One-sample log-rank tests with consideration of reference curve sampling variability

TL;DR

This paper introduces a new one-sample log-rank test that accounts for the sampling variability of the reference survival curve, improving error rate control in single-arm survival trials.

Contribution

It develops a novel test statistic that explicitly incorporates the estimation error of the reference curve, with derived distributional properties and a sample size formula.

Findings

The new test maintains proper type I error rates in simulations.

Sample size calculations are provided for practical trial design.

Case study illustrates the impact of ignoring reference curve variability.

Abstract

The one-sample log-rank test is the method of choice for single-arm Phase II trials with time-to-event endpoint. It allows to compare the survival of the patients to a reference survival curve that typically represents the expected survival under standard of care.
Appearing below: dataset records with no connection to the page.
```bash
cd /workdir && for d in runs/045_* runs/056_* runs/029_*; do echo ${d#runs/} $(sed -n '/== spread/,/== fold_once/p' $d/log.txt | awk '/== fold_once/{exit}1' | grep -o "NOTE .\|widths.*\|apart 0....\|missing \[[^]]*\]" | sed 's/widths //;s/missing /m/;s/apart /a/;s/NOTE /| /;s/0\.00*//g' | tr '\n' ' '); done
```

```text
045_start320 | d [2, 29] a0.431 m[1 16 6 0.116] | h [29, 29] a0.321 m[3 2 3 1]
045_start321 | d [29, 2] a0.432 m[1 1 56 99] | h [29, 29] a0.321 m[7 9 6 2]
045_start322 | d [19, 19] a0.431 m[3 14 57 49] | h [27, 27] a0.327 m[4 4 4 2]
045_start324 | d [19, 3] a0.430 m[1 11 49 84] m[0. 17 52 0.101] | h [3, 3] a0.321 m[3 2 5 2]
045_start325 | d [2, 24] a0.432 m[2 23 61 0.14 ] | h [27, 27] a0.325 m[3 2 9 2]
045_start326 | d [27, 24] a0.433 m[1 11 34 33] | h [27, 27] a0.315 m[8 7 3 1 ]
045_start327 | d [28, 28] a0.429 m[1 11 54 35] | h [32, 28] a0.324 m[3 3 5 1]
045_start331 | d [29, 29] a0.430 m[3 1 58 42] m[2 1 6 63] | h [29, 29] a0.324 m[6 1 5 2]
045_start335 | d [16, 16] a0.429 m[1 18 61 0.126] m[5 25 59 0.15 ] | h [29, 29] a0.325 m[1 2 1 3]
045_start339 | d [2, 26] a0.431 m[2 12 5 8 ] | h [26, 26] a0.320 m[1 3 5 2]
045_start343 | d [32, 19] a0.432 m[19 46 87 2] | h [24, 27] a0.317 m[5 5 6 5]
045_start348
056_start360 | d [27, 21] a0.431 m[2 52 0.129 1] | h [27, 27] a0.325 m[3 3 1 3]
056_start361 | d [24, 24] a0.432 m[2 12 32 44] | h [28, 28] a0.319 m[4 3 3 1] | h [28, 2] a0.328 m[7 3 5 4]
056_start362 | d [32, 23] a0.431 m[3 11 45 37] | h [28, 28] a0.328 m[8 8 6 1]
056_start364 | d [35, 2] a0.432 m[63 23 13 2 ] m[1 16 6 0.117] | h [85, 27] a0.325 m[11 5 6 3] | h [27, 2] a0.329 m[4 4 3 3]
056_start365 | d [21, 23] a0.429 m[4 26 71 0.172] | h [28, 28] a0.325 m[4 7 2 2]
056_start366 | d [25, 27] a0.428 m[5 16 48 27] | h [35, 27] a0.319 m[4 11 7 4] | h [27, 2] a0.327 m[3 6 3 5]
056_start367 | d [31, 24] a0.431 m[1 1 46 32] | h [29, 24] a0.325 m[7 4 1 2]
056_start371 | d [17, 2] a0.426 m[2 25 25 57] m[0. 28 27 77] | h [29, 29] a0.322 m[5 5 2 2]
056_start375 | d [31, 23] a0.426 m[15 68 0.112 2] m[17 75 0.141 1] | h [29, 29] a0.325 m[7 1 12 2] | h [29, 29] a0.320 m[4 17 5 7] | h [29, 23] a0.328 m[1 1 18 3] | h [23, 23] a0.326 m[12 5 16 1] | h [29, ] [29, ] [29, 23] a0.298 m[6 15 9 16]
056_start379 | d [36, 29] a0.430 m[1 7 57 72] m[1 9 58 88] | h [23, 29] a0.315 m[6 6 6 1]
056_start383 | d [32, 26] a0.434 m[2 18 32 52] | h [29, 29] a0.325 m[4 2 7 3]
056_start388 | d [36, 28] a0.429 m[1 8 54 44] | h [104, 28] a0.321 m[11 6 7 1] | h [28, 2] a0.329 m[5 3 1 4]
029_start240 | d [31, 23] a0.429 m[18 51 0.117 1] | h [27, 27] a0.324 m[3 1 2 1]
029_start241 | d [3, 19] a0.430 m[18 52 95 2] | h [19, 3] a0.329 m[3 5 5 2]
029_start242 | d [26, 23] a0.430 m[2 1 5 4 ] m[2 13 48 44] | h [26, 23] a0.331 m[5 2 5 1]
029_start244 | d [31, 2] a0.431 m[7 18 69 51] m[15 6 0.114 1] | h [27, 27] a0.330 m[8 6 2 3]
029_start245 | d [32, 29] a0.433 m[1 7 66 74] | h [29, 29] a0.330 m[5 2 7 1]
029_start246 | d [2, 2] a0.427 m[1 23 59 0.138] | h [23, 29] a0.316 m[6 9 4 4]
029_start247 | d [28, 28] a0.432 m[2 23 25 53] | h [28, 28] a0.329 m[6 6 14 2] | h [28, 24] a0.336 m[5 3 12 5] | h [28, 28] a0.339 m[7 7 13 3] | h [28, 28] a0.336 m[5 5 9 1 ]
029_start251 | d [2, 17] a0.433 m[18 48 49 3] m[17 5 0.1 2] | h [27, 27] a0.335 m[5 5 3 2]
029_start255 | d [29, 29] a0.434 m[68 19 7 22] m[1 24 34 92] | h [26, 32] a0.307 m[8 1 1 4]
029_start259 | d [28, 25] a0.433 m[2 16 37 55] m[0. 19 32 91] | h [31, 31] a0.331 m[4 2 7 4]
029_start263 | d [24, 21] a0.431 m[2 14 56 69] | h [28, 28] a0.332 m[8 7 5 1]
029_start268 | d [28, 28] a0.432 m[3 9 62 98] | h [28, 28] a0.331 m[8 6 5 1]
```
The classical one-sample log-rank test, however, assumes that the reference survival curve is deterministic. This ignores that the reference curve is commonly estimated from historic data and thus prone to statistical error. Ignoring sampling variability of the reference curve results in type I error rate inflation. For that reason, a new one-sample log-rank test is proposed that explicitly accounts for the statistical error made in the process of estimating the reference survival curve. The test statistic and its distributional properties are derived using martingale techniques in the large sample limit. In particular, a sample size formula is provided. Small sample properties regarding type I and type II error rate control are studied by simulation. A case study is conducted to study the influence of several design parameters of a single-armed trial on the inflation of the type I error rate when reference curve sampling variability is ignored.